People v. Loomis

1 Cal. Unrep. 315
CourtCalifornia Supreme Court
DecidedJuly 17, 1866
DocketNo. 934
StatusPublished

This text of 1 Cal. Unrep. 315 (People v. Loomis) is published on Counsel Stack Legal Research, covering California Supreme Court primary law. Counsel Stack provides free access to over 12 million legal documents including statutes, case law, regulations, and constitutions.

Bluebook
People v. Loomis, 1 Cal. Unrep. 315 (Cal. 1866).

Opinion

SHAFTER, J.

The court, having instructed the jury that they must be satisfied from the evidence of the prisoner’s guilt beyond all reasonable doubt before they could convict.him, were requested by the defendant’s counsel to further instruct the jury as follows: “A reasonable doubt is that state of mind of a reasonable man. that would induce him to say that I am not entirely satisfied from the evidence that the defendant and no other or different person committed the offense; and if the jury have such doubt they will find the defendant not guilty.”

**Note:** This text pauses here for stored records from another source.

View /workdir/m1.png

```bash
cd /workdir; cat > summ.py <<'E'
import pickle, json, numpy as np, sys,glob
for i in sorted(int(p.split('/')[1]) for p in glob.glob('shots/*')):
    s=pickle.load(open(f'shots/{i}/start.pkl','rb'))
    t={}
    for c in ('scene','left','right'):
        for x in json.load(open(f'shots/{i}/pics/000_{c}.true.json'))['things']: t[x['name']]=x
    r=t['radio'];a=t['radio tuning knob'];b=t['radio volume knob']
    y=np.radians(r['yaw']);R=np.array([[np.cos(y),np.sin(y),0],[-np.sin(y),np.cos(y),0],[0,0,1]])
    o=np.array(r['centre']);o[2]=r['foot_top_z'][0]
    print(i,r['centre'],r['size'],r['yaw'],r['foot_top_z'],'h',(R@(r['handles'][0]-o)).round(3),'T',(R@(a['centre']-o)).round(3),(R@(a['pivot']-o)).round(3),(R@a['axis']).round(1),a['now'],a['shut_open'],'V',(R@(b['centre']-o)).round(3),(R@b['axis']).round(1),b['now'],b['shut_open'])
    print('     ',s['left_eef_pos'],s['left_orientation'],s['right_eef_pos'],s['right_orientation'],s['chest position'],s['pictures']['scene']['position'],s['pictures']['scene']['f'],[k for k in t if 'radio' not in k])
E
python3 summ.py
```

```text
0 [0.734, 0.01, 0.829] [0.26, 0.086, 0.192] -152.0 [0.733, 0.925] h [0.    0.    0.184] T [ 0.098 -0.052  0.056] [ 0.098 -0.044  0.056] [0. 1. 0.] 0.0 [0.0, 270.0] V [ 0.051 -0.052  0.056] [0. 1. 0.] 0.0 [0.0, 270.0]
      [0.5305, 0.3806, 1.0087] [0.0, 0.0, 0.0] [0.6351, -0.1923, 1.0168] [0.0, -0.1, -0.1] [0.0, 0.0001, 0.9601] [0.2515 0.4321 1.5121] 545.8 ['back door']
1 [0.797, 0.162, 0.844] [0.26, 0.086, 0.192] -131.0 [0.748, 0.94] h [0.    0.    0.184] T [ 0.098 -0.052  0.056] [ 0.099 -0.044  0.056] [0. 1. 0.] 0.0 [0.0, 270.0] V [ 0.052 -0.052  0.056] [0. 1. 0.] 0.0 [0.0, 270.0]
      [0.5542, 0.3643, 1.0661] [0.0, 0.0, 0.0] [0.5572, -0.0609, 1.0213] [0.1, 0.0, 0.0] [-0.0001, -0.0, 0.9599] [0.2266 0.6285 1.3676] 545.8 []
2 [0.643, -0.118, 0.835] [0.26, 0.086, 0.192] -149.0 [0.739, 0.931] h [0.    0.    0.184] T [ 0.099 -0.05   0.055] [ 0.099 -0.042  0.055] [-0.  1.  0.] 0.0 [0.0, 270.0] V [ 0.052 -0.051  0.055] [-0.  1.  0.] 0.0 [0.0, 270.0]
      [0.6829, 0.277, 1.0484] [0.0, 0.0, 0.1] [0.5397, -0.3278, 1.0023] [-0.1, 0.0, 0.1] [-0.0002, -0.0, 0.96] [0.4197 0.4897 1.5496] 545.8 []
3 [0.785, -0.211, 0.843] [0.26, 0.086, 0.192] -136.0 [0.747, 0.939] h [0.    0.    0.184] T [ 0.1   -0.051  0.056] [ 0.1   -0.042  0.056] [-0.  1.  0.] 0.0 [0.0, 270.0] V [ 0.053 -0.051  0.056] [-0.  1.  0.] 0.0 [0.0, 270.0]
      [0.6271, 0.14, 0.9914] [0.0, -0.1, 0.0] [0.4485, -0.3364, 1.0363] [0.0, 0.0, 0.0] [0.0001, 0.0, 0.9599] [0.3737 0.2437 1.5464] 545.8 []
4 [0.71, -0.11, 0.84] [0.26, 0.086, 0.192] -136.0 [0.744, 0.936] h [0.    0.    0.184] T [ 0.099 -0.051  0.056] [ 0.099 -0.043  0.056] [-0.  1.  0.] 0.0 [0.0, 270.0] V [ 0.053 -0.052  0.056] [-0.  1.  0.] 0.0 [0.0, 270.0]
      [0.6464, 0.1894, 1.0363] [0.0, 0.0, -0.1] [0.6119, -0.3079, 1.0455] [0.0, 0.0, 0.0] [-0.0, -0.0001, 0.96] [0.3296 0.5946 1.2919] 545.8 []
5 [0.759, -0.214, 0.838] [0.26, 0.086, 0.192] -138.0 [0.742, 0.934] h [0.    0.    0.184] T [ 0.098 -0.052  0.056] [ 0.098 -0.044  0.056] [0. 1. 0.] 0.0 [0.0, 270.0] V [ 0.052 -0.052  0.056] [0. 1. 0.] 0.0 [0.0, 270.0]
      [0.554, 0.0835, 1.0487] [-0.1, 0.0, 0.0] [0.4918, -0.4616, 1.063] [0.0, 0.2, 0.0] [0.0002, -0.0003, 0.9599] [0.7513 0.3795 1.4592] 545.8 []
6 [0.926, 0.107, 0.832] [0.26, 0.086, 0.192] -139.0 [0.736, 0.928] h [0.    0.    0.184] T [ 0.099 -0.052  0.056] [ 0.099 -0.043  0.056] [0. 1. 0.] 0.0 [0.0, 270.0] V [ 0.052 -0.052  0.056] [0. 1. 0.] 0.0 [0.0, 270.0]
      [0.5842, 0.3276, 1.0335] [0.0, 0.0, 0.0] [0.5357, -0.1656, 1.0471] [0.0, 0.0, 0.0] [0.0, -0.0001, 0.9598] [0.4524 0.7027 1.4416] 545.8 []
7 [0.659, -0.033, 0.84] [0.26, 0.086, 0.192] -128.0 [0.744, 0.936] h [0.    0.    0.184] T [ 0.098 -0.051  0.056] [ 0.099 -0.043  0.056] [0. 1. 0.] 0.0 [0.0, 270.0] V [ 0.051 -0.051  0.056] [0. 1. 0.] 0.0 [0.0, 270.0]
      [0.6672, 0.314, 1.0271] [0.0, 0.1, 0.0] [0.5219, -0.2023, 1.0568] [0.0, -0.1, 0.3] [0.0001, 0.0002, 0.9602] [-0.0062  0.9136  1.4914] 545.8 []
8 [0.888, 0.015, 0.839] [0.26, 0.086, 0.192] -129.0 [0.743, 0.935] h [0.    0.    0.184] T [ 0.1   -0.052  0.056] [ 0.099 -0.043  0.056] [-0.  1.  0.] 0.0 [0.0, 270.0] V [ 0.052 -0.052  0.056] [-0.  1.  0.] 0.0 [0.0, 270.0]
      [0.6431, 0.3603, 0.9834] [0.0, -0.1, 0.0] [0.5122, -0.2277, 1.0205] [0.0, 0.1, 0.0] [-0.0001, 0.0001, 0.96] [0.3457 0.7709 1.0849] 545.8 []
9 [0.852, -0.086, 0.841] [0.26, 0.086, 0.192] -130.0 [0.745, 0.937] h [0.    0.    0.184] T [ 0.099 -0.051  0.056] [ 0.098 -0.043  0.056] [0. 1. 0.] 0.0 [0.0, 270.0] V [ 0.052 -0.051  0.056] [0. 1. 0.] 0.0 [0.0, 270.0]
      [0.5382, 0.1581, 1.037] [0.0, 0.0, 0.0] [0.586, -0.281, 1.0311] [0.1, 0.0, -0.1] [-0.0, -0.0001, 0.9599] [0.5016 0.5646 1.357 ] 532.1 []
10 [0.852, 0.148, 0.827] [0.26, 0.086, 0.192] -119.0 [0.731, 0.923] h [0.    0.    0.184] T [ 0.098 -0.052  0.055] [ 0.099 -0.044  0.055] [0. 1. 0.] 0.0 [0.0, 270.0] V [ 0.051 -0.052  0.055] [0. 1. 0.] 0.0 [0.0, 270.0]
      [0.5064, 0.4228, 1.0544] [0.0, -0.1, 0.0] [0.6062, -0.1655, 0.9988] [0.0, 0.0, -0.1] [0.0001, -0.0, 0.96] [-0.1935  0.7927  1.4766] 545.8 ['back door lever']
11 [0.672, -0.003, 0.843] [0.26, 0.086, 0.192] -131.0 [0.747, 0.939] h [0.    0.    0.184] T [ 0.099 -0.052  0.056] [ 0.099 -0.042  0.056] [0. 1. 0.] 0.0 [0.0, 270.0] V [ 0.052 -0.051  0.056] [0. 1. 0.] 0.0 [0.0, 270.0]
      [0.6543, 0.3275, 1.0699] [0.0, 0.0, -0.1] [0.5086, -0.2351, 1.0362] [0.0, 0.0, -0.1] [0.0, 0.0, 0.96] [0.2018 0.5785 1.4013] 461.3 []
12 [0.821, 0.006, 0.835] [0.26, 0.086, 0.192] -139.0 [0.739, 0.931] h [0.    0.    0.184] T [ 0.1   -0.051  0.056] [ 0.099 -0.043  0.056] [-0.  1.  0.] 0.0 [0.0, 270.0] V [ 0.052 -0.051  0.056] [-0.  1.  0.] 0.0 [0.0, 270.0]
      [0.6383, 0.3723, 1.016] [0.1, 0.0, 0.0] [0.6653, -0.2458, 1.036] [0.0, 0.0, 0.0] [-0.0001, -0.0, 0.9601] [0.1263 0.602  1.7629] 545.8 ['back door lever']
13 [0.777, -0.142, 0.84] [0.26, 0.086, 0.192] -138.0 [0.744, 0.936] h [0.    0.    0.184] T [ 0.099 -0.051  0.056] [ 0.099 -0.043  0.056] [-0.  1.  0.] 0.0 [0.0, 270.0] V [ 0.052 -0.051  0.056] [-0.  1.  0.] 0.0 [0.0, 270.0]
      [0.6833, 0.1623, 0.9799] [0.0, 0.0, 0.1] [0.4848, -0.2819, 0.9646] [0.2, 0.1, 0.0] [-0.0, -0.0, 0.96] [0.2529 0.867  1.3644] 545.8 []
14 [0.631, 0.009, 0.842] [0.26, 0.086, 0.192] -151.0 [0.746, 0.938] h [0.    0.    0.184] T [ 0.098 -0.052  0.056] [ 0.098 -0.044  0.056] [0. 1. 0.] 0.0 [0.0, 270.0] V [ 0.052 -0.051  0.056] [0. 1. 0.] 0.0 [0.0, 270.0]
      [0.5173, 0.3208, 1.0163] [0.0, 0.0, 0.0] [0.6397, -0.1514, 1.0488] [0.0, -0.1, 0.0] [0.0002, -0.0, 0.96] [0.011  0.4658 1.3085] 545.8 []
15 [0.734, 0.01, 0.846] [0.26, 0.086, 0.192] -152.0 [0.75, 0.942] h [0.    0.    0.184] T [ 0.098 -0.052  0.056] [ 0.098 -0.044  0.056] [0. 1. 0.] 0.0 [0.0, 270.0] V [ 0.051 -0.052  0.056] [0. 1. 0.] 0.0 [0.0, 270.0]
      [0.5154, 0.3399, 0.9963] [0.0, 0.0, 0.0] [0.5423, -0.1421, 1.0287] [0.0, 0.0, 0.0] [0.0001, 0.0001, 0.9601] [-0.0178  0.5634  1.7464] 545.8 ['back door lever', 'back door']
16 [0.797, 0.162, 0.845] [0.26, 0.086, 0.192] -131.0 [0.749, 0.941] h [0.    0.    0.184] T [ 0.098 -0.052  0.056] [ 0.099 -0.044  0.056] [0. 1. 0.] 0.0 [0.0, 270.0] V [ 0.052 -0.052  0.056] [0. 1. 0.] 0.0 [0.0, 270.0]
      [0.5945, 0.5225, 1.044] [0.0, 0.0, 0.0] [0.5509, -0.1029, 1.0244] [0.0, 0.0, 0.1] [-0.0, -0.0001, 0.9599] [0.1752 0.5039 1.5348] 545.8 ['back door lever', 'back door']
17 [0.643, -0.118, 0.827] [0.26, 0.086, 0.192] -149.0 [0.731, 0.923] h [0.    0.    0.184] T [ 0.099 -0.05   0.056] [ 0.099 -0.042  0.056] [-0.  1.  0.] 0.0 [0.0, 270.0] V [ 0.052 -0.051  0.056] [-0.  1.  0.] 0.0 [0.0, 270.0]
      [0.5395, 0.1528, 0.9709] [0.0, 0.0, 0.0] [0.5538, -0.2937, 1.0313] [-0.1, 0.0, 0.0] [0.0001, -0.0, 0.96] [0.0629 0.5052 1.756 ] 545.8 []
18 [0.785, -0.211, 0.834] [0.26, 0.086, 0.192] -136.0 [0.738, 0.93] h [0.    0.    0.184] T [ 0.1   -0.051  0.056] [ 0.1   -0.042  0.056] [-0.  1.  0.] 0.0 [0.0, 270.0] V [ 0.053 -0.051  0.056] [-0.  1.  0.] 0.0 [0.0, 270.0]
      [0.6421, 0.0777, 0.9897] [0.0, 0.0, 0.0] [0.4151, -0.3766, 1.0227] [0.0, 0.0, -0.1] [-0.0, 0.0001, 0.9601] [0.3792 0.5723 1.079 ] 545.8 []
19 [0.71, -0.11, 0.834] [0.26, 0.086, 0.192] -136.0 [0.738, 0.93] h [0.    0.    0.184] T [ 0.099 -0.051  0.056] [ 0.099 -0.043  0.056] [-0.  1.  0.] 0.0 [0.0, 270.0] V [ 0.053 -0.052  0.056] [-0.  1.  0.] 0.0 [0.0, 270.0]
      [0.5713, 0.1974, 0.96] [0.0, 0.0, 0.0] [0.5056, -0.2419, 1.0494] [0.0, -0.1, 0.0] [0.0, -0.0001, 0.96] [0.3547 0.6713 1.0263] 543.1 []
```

According to this exposition a reasonable doubt and a lack of entire satisfaction are identical. Now the mind may be convinced not only to a moral certainty but to the highest degree of moral certainty, and yet not be, in the language of the instruction, “entirely satisfied,” The instruction goes to the conclusion that the jury could not convict if they had any doubt. The instruction called not for moral certainty, but for that certainty which comes only of demonstration.

[316]*316This is the only point made for the appellant requiring consideration.

Judgment affirmed.

We concur: Sanderson, J.; Rhodes, J.; Currey, C. J.; Sawyer, J.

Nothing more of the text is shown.